Thursday, April 13, 2006

There Is No Place God Cannot Go

"As I looked at the living creatures, I saw a wheel on the ground beside each creature with its four faces. This was the appearance and structure of the wheels: They sparkled like chrysolite, and all four looked alike. Each appeared to be made like a wheel intersecting a wheel. As they moved, they would go in any one of the four directions the creatures faces; the wheels did not turn around as the creatures went. Their rims were high and awesome, and all four rims were full of eyes all around. When the living creatures moved, the wheels beside them moved; and when the living creatures rose from the ground, the wheels also rose" (Ezekiel 1:15-19).

There is it. Right in the Bible. Proof of UFOs!

Believe it or not, I've actually heard that. I heard it again last night.

Except it's not real. This didn't really happen; it's a vision.

So, what does the vision mean? I've heard lots of weird explanations. There's even a song most of us are familiar with -- an old negro spiritual. I have no clue how we got the idea that "the little wheel turned by faith, and the big wheel turned by the grace of God." There is no little or big wheel. It's a wheel intersected by another wheel, enabling the platform the four living creatures are carrying -- upon which sits the throne of God -- to travel in any direction (which would make parallel parking a snap!). Oh, and it can lift off the ground like a helicopter.

The first message of the vision is this: The wheels mean there is no place God cannot go.

This would be news to the folks in Ezekiel's day (and some of us as well). They believed that God lived in a particular room in a particular building in a particular city. God lived in the holy of holies in the temple in Jerusalem. He lived there, and he did not live by the Kebar River.

Sometimes we think we've got God all figured out. He lives in certain buildings in certain cities. He does not live in other buildings in those same cities. He lives among people who look and live a certain way. He does not live among other people.

This is good news for some. For the folks at the Kebar River, they would be overjoyed to find out that they've not missing out on having a relationship with God and enjoying his protection and provision just because they're not in Jerusalem. This was good news, indeed.

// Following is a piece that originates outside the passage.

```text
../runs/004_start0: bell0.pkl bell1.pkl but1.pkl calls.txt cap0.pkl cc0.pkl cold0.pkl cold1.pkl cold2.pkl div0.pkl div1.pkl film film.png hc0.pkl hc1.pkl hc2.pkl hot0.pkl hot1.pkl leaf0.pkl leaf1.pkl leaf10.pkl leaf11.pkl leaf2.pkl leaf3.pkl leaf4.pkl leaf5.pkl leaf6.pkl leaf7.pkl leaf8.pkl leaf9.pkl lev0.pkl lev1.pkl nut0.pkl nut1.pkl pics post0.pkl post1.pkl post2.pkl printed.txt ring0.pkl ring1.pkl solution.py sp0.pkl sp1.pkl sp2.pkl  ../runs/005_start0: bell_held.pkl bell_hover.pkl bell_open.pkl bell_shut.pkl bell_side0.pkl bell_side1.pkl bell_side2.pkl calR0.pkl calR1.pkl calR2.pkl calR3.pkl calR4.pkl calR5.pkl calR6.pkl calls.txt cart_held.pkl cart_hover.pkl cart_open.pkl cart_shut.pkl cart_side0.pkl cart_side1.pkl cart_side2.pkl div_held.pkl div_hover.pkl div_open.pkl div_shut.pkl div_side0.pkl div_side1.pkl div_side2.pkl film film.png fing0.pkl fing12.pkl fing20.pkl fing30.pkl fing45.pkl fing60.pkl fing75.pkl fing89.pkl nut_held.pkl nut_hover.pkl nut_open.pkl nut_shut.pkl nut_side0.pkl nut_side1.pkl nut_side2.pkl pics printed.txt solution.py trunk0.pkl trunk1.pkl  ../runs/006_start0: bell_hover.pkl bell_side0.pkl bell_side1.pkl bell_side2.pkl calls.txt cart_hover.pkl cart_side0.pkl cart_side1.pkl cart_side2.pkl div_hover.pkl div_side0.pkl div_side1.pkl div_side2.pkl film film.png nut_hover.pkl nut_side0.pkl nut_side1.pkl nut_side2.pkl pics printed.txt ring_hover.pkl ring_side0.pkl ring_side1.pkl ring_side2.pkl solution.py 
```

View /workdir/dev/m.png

This is bad news for others. For the folks who were left behind in Jerusalem, they believed they were special -- that God has preserved them because they were better than the others who had been shipped off to other parts of the world. They believed they had a special status because they lived in the right city and were able to visit the right building. They thought they could have hearts full of worms and decay as long as they lived in the right city and went to the right building to do the right rituals. They were in for some bad news, indeed.

Lesson 1 from Ezekiel's vision: There is no place God cannot go.